Giardia duodenalis genotyping at the sub‐assemblage level allowed us to better identify zoonotic isolates and to define the potential risk of zoonotic transmission in the study area. Previous data showed that AII sub‐Assemblage is predominantly found in humans, thus considered zoonotic (Ballweber et al., 2010; Cacciò et al., 2002; Skhal et al., 2017; Sprong et al., 2009), whereas while AIII has been detected in humans only occasionally, also in Italy (Cacciò et al., 2002), infecting preferentially wild hoofed animals (De Liberato et al., 2015; Rafiei et al., 2020; Sprong et al., 2009) and sometimes cats (Lebbad et al., 2010). In our data, a potential risk of zoonotic transmission could be deduced from the clusters obtained in the phylogenetic analysis, which grouped human and cat isolates belonging to the same sub‐assemblage (both AII and AIII). Even if, from an epidemiological point of view, the reference sequences used are not linked to our isolates, these data could suggest that a possible zoonotic transmission of these Giardia isolates may occur.

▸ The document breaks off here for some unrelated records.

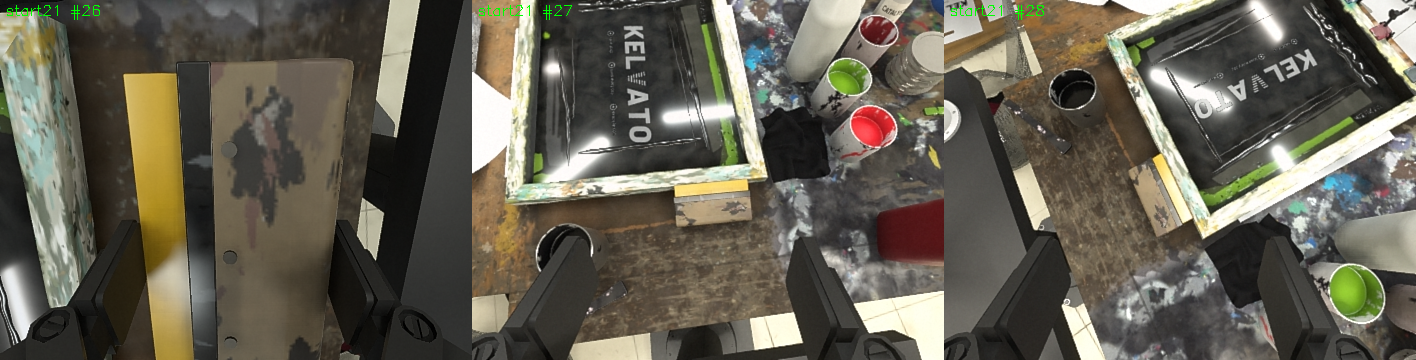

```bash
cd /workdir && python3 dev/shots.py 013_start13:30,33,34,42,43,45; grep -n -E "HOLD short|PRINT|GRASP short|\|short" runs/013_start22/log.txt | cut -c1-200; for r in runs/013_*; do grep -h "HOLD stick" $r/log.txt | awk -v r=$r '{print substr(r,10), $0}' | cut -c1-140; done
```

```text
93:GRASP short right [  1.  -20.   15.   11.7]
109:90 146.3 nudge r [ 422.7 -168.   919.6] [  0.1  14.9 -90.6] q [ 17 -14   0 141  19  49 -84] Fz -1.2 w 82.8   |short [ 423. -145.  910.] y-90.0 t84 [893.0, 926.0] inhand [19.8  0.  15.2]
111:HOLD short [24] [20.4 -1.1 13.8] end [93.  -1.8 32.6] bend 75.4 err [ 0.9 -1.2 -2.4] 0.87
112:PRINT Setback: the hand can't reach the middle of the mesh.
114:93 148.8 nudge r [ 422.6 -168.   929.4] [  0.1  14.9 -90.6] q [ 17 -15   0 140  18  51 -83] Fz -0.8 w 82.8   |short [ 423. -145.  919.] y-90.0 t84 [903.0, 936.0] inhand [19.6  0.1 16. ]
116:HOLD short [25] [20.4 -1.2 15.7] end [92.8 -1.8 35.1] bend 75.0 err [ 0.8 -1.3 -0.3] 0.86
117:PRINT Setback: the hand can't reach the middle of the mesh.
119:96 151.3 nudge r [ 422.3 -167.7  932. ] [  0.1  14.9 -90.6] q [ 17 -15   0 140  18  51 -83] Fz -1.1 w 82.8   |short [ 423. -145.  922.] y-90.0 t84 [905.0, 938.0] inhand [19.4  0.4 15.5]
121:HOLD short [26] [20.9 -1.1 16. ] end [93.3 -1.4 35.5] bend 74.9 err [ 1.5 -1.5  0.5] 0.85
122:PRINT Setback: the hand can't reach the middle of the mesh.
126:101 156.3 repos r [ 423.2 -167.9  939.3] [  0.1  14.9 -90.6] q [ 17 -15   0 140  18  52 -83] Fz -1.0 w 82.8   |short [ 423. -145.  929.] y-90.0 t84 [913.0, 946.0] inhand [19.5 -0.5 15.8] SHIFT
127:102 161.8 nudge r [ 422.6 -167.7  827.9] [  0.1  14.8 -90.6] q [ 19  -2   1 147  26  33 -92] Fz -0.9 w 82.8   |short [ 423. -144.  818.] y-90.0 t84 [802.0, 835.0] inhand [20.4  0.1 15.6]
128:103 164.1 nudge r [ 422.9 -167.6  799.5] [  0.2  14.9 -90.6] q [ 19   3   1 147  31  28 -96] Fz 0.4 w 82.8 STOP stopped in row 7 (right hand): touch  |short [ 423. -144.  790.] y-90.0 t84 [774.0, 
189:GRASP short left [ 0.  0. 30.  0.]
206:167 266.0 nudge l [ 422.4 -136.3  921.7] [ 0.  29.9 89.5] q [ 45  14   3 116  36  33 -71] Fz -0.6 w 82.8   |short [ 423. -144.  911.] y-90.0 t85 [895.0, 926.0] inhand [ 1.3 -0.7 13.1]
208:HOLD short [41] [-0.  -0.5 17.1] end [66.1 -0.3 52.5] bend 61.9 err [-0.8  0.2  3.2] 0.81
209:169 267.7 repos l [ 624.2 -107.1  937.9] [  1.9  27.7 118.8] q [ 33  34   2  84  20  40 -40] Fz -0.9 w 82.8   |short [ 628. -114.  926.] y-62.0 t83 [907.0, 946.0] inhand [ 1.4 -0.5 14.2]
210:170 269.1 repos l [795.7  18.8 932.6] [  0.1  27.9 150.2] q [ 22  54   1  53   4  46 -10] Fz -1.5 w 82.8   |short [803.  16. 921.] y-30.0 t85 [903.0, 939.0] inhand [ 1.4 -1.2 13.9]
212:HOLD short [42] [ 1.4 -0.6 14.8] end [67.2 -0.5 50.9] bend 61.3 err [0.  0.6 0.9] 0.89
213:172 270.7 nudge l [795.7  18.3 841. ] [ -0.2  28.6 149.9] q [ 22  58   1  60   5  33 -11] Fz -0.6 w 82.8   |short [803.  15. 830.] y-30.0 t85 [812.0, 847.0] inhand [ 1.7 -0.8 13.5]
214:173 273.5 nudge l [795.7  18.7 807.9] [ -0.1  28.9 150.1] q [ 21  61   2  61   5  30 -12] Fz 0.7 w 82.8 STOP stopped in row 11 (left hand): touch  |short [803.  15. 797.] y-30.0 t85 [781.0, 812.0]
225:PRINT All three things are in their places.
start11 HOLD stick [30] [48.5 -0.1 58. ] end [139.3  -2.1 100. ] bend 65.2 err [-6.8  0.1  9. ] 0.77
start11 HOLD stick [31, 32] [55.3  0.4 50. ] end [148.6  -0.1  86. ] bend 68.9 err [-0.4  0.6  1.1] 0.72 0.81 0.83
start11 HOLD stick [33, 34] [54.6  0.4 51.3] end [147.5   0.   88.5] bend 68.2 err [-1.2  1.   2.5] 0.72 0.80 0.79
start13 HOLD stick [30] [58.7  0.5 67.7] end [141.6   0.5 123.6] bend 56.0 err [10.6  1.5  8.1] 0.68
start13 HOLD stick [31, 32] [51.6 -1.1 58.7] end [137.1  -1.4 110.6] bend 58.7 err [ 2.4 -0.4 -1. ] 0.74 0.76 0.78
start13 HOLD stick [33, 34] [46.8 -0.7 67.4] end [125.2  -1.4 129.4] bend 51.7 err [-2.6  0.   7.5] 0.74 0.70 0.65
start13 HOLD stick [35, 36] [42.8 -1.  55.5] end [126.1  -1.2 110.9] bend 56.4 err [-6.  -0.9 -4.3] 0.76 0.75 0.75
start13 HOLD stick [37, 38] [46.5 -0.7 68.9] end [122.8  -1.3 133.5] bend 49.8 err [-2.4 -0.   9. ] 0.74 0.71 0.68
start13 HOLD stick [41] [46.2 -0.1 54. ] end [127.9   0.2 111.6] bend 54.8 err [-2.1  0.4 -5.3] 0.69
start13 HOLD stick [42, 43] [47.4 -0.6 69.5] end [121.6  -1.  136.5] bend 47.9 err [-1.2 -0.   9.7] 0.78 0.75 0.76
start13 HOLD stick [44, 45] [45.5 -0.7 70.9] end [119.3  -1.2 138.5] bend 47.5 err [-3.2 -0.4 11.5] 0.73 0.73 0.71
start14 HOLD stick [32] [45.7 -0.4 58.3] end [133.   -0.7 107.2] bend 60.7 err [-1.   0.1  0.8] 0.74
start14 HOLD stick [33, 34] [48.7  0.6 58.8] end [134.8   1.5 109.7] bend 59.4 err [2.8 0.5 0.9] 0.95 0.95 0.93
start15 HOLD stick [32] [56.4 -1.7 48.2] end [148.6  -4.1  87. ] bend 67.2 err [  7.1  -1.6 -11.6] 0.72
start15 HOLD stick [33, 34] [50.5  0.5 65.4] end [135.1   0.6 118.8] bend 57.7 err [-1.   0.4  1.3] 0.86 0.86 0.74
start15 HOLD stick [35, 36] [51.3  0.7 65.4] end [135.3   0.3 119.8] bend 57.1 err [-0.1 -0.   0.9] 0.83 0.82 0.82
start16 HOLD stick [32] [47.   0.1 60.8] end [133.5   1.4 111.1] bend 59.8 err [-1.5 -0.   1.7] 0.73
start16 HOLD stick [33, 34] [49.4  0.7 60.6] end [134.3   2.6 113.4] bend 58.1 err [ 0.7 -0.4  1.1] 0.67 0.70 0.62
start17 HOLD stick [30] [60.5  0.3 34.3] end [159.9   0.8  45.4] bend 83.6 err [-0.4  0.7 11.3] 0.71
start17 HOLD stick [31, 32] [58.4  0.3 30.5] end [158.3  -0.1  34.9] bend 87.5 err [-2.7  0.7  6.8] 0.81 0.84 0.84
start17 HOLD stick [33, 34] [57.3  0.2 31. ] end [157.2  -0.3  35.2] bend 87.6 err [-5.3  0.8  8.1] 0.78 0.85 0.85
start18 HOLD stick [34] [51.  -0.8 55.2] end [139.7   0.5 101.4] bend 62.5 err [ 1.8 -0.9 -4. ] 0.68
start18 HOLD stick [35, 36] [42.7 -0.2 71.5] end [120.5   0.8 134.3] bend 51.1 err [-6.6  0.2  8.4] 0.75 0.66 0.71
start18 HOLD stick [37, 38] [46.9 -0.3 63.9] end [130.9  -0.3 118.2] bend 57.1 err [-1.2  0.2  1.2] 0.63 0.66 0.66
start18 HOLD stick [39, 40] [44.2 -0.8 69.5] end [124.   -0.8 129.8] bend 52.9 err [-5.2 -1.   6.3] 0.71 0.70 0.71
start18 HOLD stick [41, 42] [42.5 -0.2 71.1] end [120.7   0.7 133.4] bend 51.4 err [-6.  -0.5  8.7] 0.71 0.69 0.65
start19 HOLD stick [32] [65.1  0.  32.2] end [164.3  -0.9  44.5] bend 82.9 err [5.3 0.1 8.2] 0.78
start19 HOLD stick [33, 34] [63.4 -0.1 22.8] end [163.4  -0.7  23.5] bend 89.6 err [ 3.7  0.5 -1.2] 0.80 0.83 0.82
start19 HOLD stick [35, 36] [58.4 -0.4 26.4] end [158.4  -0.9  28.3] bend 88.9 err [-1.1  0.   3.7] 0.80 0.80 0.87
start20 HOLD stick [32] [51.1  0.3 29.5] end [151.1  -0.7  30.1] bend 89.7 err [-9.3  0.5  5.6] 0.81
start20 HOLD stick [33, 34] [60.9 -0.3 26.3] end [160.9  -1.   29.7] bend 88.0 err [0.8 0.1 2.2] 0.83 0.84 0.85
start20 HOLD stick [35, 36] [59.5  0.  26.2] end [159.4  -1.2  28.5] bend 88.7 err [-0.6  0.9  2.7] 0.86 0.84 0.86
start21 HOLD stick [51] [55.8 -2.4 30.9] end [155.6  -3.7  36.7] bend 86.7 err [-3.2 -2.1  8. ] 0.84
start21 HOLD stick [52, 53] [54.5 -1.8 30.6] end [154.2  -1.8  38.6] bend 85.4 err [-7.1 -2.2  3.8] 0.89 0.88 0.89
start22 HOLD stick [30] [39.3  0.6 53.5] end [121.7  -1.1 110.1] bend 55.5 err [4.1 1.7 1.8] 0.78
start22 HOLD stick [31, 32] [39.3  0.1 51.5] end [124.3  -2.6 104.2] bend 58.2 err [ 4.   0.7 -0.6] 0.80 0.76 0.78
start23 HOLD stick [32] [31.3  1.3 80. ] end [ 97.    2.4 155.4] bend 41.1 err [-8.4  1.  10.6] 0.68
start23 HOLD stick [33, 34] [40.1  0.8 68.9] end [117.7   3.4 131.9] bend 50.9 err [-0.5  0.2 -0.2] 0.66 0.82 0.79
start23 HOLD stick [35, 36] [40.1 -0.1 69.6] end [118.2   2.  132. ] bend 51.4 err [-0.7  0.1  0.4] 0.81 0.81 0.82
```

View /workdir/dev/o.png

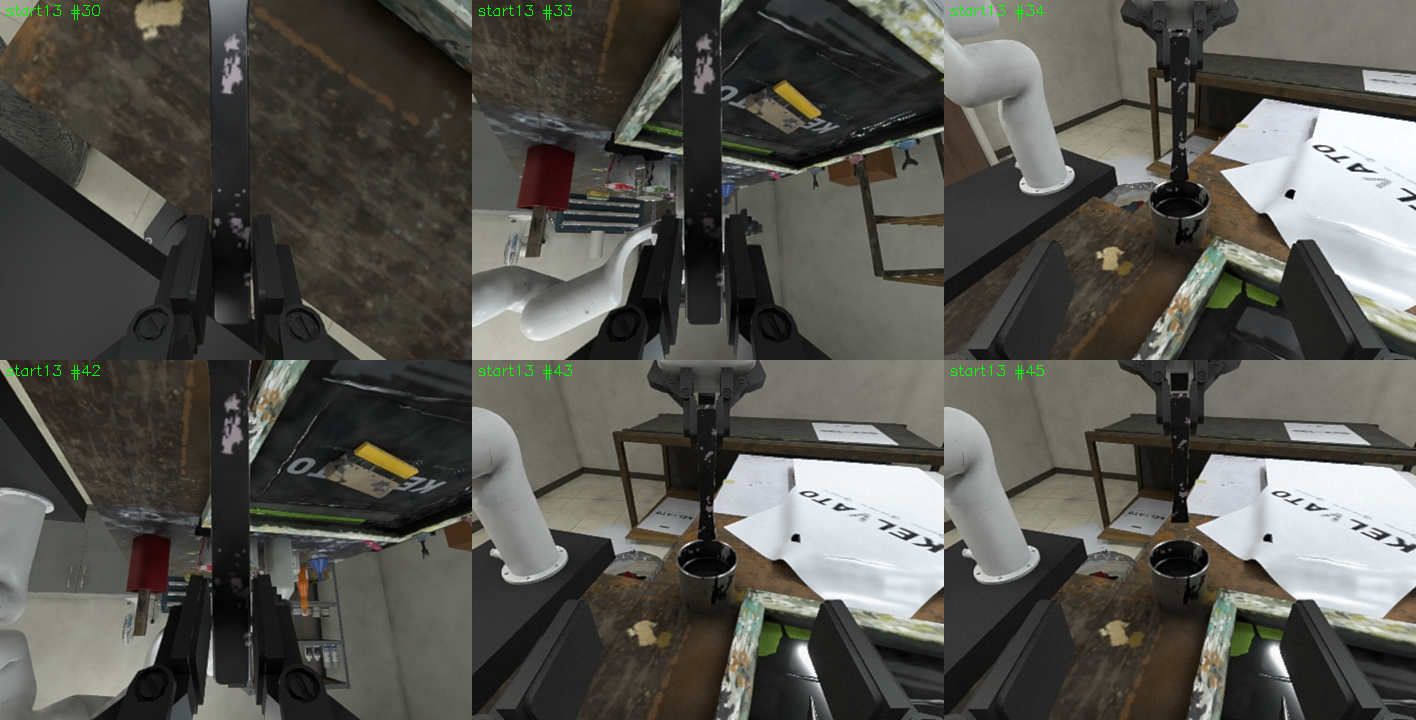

The high level of polymorphism detected within AII and AIII sub‐assemblages, as evidenced by the identification of multiple haplotypes with a heterogeneous pattern of SNPs, is not unexpected. It is known how isolates belonging to the same sub‐assemblage are not identical and the sub‐assemblages themselves could be considered as clusters of high‐related isolates (Ryan & Cacciò, 2013). The various detected haplotypes shared among different cat colonies did not evidence any pattern of spatial segregation, as indicated in the constructed haplotype network. This result allowed us to better understand how wide the circulation of Giardia isolates occurs within and between the different colonies, confirming the well‐known nature of G. duodenalis as a ubiquitous protozoan (Garcia‐R et al., 2017). The presence of ambiguous AI/AIII sub‐assemblage in one isolate complies with previous studies (Cacciò et al., 2002; Lalle et al., 2005; Skhal et al., 2017), and it could be attributed to diverse sources of infection, fairly probable in stray cats, thus supporting the complex dispersal patterns of this organism.

In conclusion, the present study enables a step forward in terms of G. duodenalis prevalence data and molecular characterization in stray cat colonies from central Italy, allowing a reconsideration of cats, especially stray cats, as a possible source of human giardiasis and upgrading the possible sanitary relevance of cat colonies in well‐defined geographical areas. These pieces of evidence underline the importance of more systematic sampling of local fauna, along with high‐resolution genotyping of G. duodenalis sequences, to provide insights into the zoonotic potential of different genotypes, transmission dynamics and host specificity, necessary to better identify the pathways of human giardiasis at different epidemiological scales.

CONFLICT OF INTERESTS

The authors declare they have no conflict of interest.